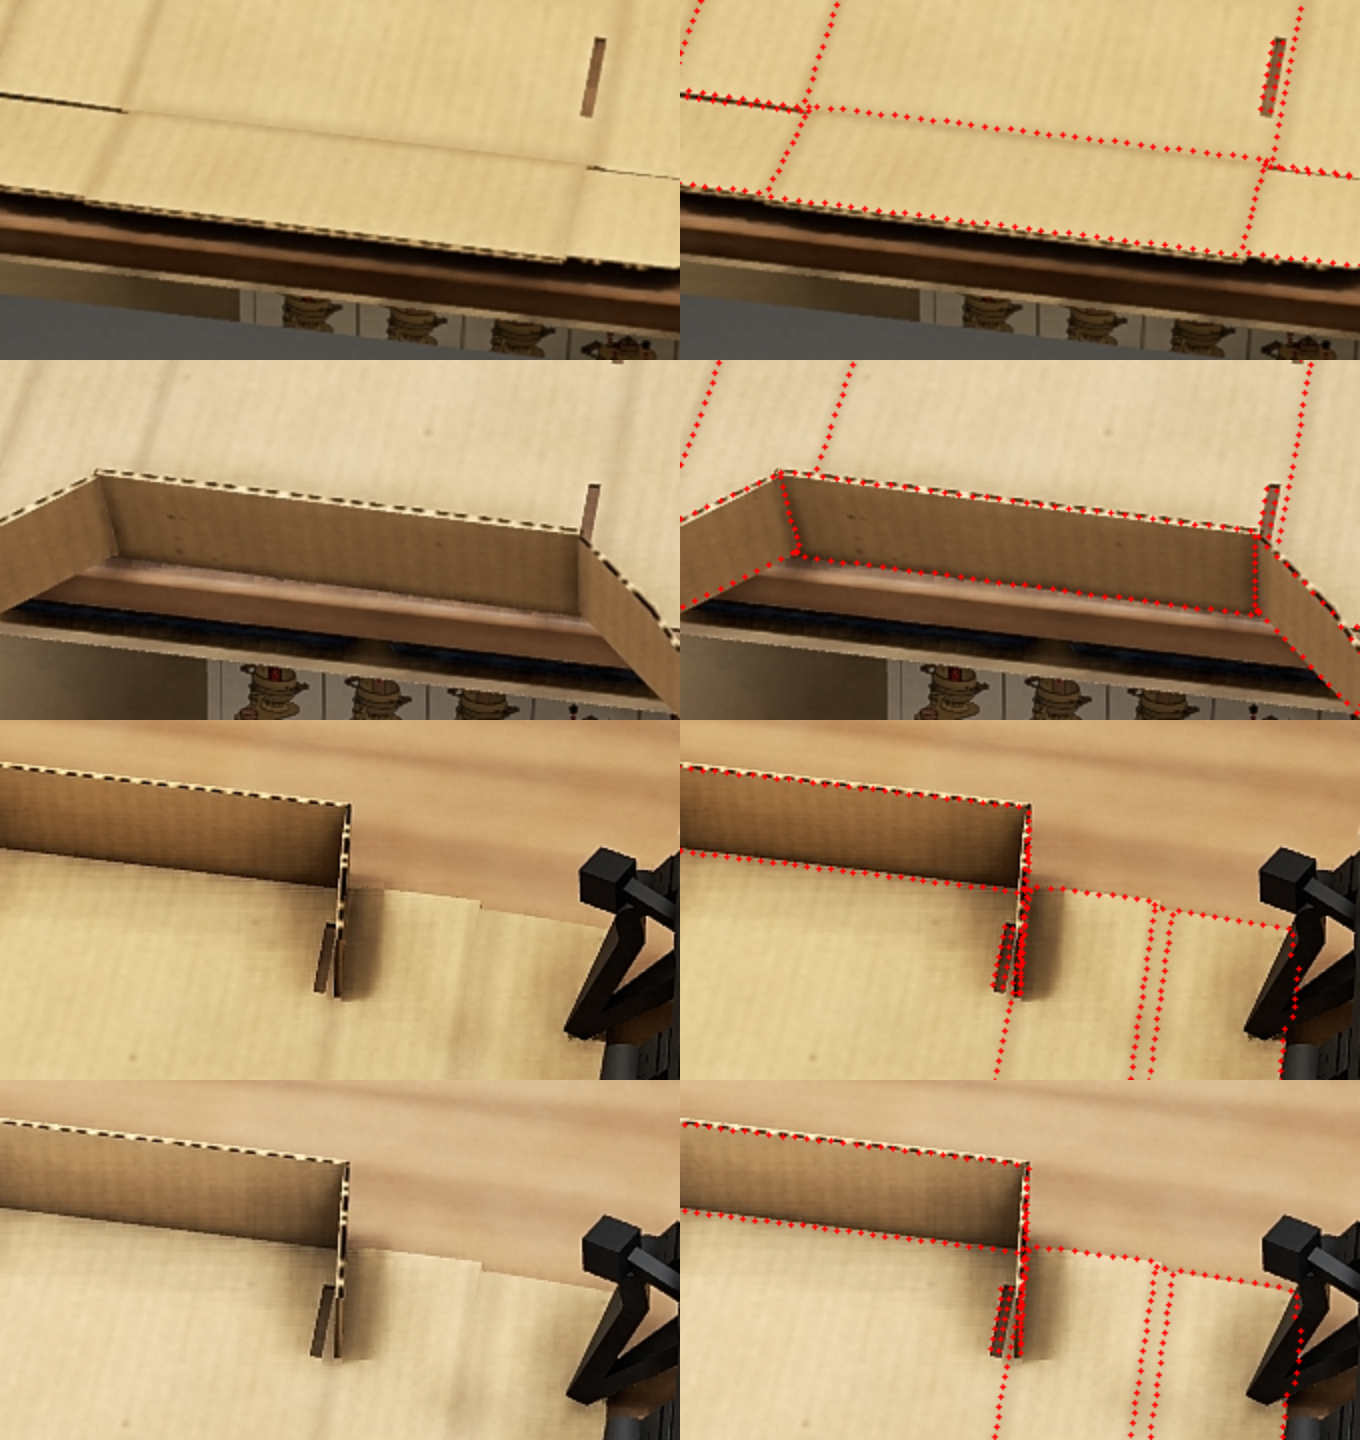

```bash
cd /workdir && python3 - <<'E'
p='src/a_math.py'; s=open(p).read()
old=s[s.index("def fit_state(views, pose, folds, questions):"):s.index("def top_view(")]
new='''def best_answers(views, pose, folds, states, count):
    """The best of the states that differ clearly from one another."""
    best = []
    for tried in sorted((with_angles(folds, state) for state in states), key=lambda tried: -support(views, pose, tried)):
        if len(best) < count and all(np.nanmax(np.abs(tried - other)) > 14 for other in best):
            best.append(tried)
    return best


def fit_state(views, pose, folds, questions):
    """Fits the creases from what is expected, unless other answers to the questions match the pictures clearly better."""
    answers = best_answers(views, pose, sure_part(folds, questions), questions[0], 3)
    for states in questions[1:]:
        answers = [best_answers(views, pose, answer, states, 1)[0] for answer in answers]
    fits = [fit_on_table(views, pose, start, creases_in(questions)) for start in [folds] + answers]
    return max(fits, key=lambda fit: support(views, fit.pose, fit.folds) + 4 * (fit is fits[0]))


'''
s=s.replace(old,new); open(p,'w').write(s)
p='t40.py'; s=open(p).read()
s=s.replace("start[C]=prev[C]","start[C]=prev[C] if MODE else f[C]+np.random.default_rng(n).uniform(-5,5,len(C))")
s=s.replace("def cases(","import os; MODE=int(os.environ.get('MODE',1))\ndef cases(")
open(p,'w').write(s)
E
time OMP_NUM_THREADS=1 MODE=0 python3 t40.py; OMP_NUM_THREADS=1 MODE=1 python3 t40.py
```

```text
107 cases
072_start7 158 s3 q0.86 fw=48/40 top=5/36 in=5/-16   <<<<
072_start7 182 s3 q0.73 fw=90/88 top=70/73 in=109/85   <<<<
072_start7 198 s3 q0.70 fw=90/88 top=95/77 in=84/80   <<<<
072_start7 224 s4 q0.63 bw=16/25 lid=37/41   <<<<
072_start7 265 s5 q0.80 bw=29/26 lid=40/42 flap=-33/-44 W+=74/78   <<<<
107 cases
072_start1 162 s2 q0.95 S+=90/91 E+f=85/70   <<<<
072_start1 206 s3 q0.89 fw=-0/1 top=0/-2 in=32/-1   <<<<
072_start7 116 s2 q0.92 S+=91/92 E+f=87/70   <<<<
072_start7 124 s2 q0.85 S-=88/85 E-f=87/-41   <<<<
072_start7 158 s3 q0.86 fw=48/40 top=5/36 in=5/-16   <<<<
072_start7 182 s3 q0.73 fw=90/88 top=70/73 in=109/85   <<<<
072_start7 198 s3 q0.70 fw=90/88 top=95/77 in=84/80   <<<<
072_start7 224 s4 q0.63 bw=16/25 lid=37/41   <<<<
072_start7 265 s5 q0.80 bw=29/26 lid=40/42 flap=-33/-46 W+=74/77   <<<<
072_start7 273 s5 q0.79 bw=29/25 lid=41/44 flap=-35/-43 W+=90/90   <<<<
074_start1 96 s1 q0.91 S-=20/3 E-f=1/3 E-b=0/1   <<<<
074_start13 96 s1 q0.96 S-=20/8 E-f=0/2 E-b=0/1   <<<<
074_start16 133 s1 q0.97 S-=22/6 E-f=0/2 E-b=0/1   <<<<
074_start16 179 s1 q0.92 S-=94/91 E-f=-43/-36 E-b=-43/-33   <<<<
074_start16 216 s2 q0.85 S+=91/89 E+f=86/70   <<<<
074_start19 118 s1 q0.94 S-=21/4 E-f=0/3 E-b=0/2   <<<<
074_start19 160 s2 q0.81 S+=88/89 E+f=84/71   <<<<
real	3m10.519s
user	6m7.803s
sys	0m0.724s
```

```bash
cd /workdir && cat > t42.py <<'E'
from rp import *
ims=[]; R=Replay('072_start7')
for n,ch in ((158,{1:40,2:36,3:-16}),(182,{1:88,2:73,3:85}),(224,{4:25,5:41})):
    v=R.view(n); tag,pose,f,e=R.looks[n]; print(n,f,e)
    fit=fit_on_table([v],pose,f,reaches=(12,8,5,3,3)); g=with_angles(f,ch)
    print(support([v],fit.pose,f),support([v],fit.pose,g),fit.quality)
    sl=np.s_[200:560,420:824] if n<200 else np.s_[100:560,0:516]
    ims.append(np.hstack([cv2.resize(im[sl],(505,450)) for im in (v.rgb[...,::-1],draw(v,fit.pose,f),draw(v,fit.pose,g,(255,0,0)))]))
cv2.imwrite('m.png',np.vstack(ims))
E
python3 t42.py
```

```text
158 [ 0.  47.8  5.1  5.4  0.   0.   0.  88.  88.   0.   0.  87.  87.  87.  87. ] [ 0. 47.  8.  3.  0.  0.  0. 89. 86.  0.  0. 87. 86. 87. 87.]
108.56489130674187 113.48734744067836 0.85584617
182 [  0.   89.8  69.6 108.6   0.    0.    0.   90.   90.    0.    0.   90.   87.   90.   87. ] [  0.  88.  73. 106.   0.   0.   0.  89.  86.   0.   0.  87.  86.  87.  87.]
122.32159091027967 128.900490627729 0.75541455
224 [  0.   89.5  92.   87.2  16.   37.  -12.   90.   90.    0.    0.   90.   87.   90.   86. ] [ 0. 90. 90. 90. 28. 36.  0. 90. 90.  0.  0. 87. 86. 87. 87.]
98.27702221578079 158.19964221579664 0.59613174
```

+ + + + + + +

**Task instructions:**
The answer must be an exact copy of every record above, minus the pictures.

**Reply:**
```bash
cd /workdir && python3 - <<'E'
p='src/a_math.py'; s=open(p).read()
old=s[s.index("def fit_state(views, pose, folds, questions):"):s.index("def top_view(")]
new='''def best_answers(views, pose, folds, states, count):
    """The best of the states that differ clearly from one another."""
    best = []
    for tried in sorted((with_angles(folds, state) for state in states), key=lambda tried: -support(views, pose, tried)):
        if len(best) < count and all(np.nanmax(np.abs(tried - other)) > 14 for other in best):
            best.append(tried)
    return best


def fit_state(views, pose, folds, questions):
    """Fits the creases from what is expected, unless other answers to the questions match the pictures clearly better."""
    answers = best_answers(views, pose, sure_part(folds, questions), questions[0], 3)
    for states in questions[1:]:
        answers = [best_answers(views, pose, answer, states, 1)[0] for answer in answers]
    fits = [fit_on_table(views, pose, start, creases_in(questions)) for start in [folds] + answers]
    return max(fits, key=lambda fit: support(views, fit.pose, fit.folds) + 4 * (fit is fits[0]))


'''
s=s.replace(old,new); open(p,'w').write(s)
p='t40.py'; s=open(p).read()
s=s.replace("start[C]=prev[C]","start[C]=prev[C] if MODE else f[C]+np.random.default_rng(n).uniform(-5,5,len(C))")
s=s.replace("def cases(","import os; MODE=int(os.environ.get('MODE',1))\ndef cases(")
open(p,'w').write(s)
E
time OMP_NUM_THREADS=1 MODE=0 python3 t40.py; OMP_NUM_THREADS=1 MODE=1 python3 t40.py
```

```text
107 cases
072_start7 158 s3 q0.86 fw=48/40 top=5/36 in=5/-16   <<<<
072_start7 182 s3 q0.73 fw=90/88 top=70/73 in=109/85   <<<<
072_start7 198 s3 q0.70 fw=90/88 top=95/77 in=84/80   <<<<
072_start7 224 s4 q0.63 bw=16/25 lid=37/41   <<<<
072_start7 265 s5 q0.80 bw=29/26 lid=40/42 flap=-33/-44 W+=74/78   <<<<
107 cases
072_start1 162 s2 q0.95 S+=90/91 E+f=85/70   <<<<
072_start1 206 s3 q0.89 fw=-0/1 top=0/-2 in=32/-1   <<<<
072_start7 116 s2 q0.92 S+=91/92 E+f=87/70   <<<<
072_start7 124 s2 q0.85 S-=88/85 E-f=87/-41   <<<<
072_start7 158 s3 q0.86 fw=48/40 top=5/36 in=5/-16   <<<<
072_start7 182 s3 q0.73 fw=90/88 top=70/73 in=109/85   <<<<
072_start7 198 s3 q0.70 fw=90/88 top=95/77 in=84/80   <<<<
072_start7 224 s4 q0.63 bw=16/25 lid=37/41   <<<<
072_start7 265 s5 q0.80 bw=29/26 lid=40/42 flap=-33/-46 W+=74/77   <<<<
072_start7 273 s5 q0.79 bw=29/25 lid=41/44 flap=-35/-43 W+=90/90   <<<<
074_start1 96 s1 q0.91 S-=20/3 E-f=1/3 E-b=0/1   <<<<
074_start13 96 s1 q0.96 S-=20/8 E-f=0/2 E-b=0/1   <<<<
074_start16 133 s1 q0.97 S-=22/6 E-f=0/2 E-b=0/1   <<<<
074_start16 179 s1 q0.92 S-=94/91 E-f=-43/-36 E-b=-43/-33   <<<<
074_start16 216 s2 q0.85 S+=91/89 E+f=86/70   <<<<
074_start19 118 s1 q0.94 S-=21/4 E-f=0/3 E-b=0/2   <<<<
074_start19 160 s2 q0.81 S+=88/89 E+f=84/71   <<<<
real	3m10.519s
user	6m7.803s
sys	0m0.724s
```

```bash
cd /workdir && cat > t42.py <<'E'
from rp import *
ims=[]; R=Replay('072_start7')
for n,ch in ((158,{1:40,2:36,3:-16}),(182,{1:88,2:73,3:85}),(224,{4:25,5:41})):
    v=R.view(n); tag,pose,f,e=R.looks[n]; print(n,f,e)
    fit=fit_on_table([v],pose,f,reaches=(12,8,5,3,3)); g=with_angles(f,ch)
    print(support([v],fit.pose,f),support([v],fit.pose,g),fit.quality)
    sl=np.s_[200:560,420:824] if n<200 else np.s_[100:560,0:516]
    ims.append(np.hstack([cv2.resize(im[sl],(505,450)) for im in (v.rgb[...,::-1],draw(v,fit.pose,f),draw(v,fit.pose,g,(255,0,0)))]))
cv2.imwrite('m.png',np.vstack(ims))
E
python3 t42.py
```

```text
158 [ 0.  47.8  5.1  5.4  0.   0.   0.  88.  88.   0.   0.  87.  87.  87.  87. ] [ 0. 47.  8.  3.  0.  0.  0. 89. 86.  0.  0. 87. 86. 87. 87.]
108.56489130674187 113.48734744067836 0.85584617
182 [  0.   89.8  69.6 108.6   0.    0.    0.   90.   90.    0.    0.   90.   87.   90.   87. ] [  0.  88.  73. 106.   0.   0.   0.  89.  86.   0.   0.  87.  86.  87.  87.]
122.32159091027967 128.900490627729 0.75541455
224 [  0.   89.5  92.   87.2  16.   37.  -12.   90.   90.    0.    0.   90.   87.   90.   86. ] [ 0. 90. 90. 90. 28. 36.  0. 90. 90.  0.  0. 87. 86. 87. 87.]
98.27702221578079 158.19964221579664 0.59613174
```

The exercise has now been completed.